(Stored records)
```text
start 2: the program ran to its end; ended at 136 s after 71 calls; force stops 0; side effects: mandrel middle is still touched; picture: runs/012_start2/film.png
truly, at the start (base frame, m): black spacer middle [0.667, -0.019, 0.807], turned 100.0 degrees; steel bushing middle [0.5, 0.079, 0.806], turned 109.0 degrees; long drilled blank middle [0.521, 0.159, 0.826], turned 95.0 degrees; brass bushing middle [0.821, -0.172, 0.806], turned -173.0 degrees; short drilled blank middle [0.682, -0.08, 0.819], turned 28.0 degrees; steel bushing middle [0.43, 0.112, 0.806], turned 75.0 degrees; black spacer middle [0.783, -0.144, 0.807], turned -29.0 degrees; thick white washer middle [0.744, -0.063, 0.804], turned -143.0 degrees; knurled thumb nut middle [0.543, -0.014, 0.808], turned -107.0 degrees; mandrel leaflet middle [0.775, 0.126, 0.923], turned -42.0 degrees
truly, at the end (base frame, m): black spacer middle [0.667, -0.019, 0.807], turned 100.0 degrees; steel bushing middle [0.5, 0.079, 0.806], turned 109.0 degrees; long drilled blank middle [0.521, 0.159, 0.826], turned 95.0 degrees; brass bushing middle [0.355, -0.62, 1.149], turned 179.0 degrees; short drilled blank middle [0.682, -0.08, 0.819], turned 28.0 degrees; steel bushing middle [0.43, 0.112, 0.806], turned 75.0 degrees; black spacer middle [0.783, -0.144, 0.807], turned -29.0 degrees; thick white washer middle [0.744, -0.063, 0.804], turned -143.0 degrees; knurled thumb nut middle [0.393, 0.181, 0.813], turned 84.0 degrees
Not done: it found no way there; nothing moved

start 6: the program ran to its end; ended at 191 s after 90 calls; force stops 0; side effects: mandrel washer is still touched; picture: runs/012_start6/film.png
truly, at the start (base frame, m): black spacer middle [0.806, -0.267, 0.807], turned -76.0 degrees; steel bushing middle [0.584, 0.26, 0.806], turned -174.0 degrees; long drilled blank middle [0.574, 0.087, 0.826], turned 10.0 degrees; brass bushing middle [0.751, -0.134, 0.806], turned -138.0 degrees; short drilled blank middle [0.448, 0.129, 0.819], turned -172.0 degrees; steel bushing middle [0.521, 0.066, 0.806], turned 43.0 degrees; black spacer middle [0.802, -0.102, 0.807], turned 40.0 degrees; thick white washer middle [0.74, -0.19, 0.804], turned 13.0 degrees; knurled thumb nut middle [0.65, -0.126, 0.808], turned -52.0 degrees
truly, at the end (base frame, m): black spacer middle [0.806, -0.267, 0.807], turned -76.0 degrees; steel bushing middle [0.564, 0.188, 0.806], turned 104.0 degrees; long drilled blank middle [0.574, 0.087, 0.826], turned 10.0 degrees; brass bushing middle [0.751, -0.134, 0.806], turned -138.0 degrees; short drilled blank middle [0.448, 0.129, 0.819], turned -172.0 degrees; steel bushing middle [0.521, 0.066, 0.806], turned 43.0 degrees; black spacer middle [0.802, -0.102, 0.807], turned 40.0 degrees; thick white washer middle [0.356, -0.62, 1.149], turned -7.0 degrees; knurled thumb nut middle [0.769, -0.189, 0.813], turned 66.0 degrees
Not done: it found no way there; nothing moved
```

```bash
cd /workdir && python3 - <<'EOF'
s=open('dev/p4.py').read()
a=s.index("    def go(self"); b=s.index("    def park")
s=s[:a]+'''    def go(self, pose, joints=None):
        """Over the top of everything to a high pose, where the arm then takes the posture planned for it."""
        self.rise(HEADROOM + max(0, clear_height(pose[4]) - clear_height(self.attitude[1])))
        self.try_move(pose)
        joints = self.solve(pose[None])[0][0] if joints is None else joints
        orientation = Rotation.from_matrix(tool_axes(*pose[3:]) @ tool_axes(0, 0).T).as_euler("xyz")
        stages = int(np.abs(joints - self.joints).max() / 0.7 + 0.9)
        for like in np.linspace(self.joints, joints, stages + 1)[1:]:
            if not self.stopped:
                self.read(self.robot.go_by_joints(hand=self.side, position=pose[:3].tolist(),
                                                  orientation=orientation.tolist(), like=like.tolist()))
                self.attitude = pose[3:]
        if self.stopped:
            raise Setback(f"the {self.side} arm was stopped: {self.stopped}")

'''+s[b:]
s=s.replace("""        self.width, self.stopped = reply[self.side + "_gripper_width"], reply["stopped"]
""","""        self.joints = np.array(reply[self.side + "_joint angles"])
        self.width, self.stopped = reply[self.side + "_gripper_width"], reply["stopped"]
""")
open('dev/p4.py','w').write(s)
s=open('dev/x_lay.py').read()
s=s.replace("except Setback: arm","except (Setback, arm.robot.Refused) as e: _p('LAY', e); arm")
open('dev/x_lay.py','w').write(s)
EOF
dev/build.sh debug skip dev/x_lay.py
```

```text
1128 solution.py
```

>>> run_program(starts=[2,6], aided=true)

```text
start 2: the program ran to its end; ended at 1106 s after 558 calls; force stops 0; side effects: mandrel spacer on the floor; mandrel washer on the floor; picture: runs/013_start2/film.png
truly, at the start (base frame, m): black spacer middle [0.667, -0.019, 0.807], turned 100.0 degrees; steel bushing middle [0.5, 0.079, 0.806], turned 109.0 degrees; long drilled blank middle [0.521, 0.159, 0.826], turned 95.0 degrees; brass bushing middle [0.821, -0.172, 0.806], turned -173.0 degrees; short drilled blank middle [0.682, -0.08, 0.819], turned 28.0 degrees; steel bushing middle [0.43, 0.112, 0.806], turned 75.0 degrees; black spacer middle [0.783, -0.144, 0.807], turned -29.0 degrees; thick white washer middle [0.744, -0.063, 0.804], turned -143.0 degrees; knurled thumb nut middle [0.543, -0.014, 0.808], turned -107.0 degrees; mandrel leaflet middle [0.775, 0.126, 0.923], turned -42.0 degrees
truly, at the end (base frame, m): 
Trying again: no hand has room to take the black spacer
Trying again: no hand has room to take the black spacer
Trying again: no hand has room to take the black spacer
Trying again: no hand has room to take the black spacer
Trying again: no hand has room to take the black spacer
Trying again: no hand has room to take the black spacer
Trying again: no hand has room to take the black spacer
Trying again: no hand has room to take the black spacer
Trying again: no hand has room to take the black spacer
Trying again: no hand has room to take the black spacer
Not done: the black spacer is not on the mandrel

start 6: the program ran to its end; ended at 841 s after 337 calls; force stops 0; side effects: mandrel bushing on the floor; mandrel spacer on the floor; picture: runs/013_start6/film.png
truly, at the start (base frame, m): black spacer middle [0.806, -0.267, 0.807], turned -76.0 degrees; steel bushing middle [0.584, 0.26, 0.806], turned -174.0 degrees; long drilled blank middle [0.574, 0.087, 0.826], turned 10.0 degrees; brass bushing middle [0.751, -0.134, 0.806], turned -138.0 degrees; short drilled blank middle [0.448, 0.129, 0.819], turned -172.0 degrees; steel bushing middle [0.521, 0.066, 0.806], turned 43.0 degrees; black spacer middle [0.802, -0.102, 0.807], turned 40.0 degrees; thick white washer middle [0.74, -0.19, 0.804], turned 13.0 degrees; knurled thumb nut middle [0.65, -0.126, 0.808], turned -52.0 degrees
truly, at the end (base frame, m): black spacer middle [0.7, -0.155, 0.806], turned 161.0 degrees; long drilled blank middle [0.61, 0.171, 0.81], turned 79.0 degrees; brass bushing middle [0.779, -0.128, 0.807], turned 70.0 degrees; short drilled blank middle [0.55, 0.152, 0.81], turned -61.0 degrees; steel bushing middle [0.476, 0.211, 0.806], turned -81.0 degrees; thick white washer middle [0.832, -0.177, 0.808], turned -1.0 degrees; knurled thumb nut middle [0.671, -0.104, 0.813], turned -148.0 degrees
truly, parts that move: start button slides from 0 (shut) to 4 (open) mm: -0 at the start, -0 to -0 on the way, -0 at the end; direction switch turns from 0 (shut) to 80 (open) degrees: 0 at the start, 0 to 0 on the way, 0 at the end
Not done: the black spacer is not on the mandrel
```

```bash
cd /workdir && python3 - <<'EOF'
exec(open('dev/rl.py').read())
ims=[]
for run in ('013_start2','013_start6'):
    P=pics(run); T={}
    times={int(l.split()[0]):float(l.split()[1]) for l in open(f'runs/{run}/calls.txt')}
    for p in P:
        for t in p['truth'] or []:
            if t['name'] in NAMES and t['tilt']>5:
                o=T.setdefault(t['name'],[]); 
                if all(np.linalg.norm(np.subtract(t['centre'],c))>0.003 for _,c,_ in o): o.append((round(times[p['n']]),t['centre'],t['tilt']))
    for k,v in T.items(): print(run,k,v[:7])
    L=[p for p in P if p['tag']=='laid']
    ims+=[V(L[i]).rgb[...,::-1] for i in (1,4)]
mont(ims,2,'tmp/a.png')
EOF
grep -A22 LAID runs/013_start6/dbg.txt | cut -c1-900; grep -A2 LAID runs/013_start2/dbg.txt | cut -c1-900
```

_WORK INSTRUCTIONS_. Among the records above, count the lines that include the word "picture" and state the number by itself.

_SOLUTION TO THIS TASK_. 4